La lumière est de la matière incorporelle, voire immatérielle ; cela paraît être une contradiction, mais nous ne pouvons pas nous arrêter à cette apparence. Les physiciens disaient que la lumière ne pouvait pas être pesée. Mais on a, avec de grandes lentilles, concentré de la lumière en un foyer, et on l’a fait tomber sur l’un des plateaux de la plus fine des balances ; or, ce plateau, ou bien ne fut pas abaissé, ou, s’il le fut, on trouva que le changement produit dépendait seulement de la chaleur que le foyer concentrait en soi. La matière est pesante dans la mesure où elle ne fait que chercher l’unité en tant que lieu ; mais la lumière est la matière qui s’est trouvée.

Georg Wilhelm Friedrich Hegel, « Des manières de considérer la nature (additions) », Encyclopédie des sciences philosophiques, II. Philosophie de la nature, Vrin, p. 398.

David Farreny, 28 fév. 2011
place

Sa figure prit de nouveau une expression de surprise ; il ne pensait pas qu’une femme oserait parler ainsi à un homme. Quant à moi, je me sentais sur mon terrain ; je ne pouvais pas entrer en communication avec les esprits forts, discrets et raffinés, soit d’hommes, soit de femmes, avant d’avoir dépassé les limites d’une réserve conventionnelle, avant d’avoir franchi le seuil de leurs confidences et pris ma place près du foyer de leurs cœurs.

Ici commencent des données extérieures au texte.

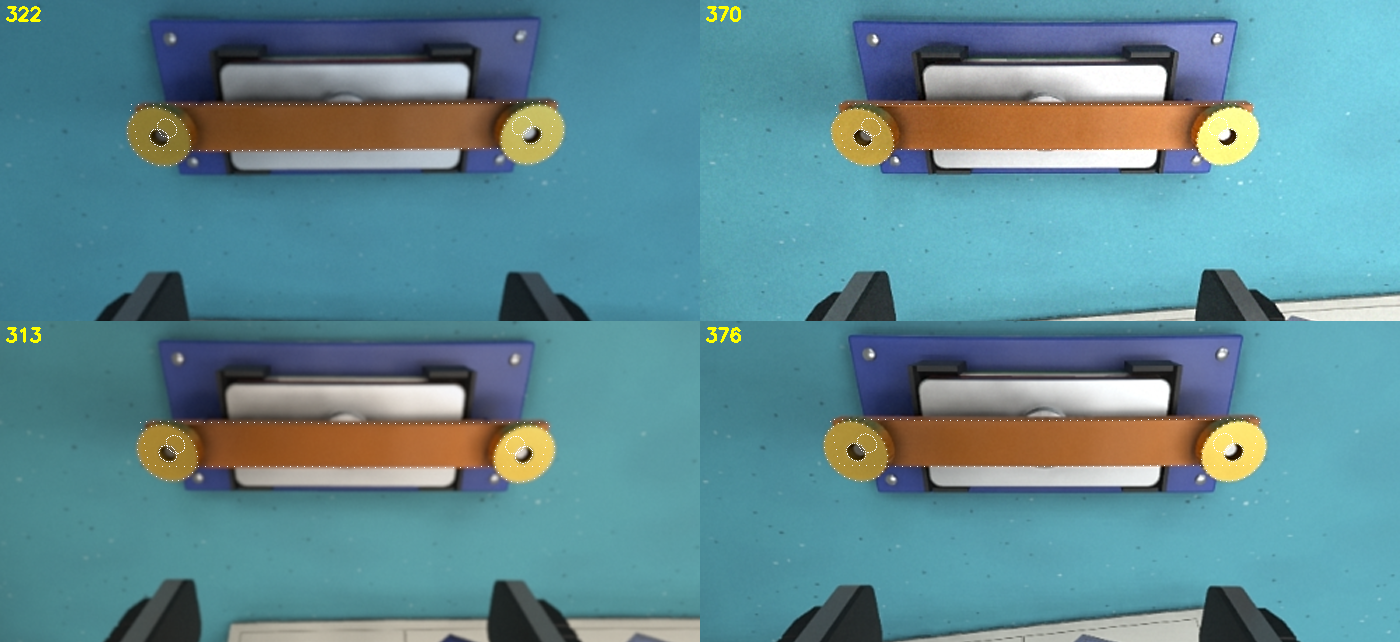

Charlotte Brontë, Jane Eyre ou les mémoires d’une institutrice, FeedBooks.

Cécile Carret, 11 nov. 2011
horizon

Même si bien peu l’admettent, et si personne ne s’en satisfait, chacun pressent que le nihilisme est notre horizon indépassable. Les grandes fictions religieuses, métaphysiques ou politiques ne suscitent plus que railleries ou dédain. Parfois la jeunesse s’en empare, dans l’impatience d’être grisée par les concepts ou les slogans qui hypnotisèrent leurs aînés. Les vieux s’en accommodent d’autant plus volontiers qu’ils ne disposent pas de rhétorique de rechange. Mais, à l’exception des quelques épileptiques de service, nous nous accordons à penser, avec Ludwig Wittgenstein, qu’au moment où notre bêche heurte le roc de l’injustifiable, il est inutile de chercher à creuser davantage.

Roland Jaccard, « Les adultères de la raison », La tentation nihiliste, P.U.F., pp. 4-5.

David Farreny, 9 déc. 2014
moins

Comment démontrer à une femme qu’elle perd moins en n’ayant pas d’enfant, que l’homme en s’en faisant faire ?

Philippe Muray, « 22 juin 1986 », Ultima necat (II), Les Belles Lettres, p. 101.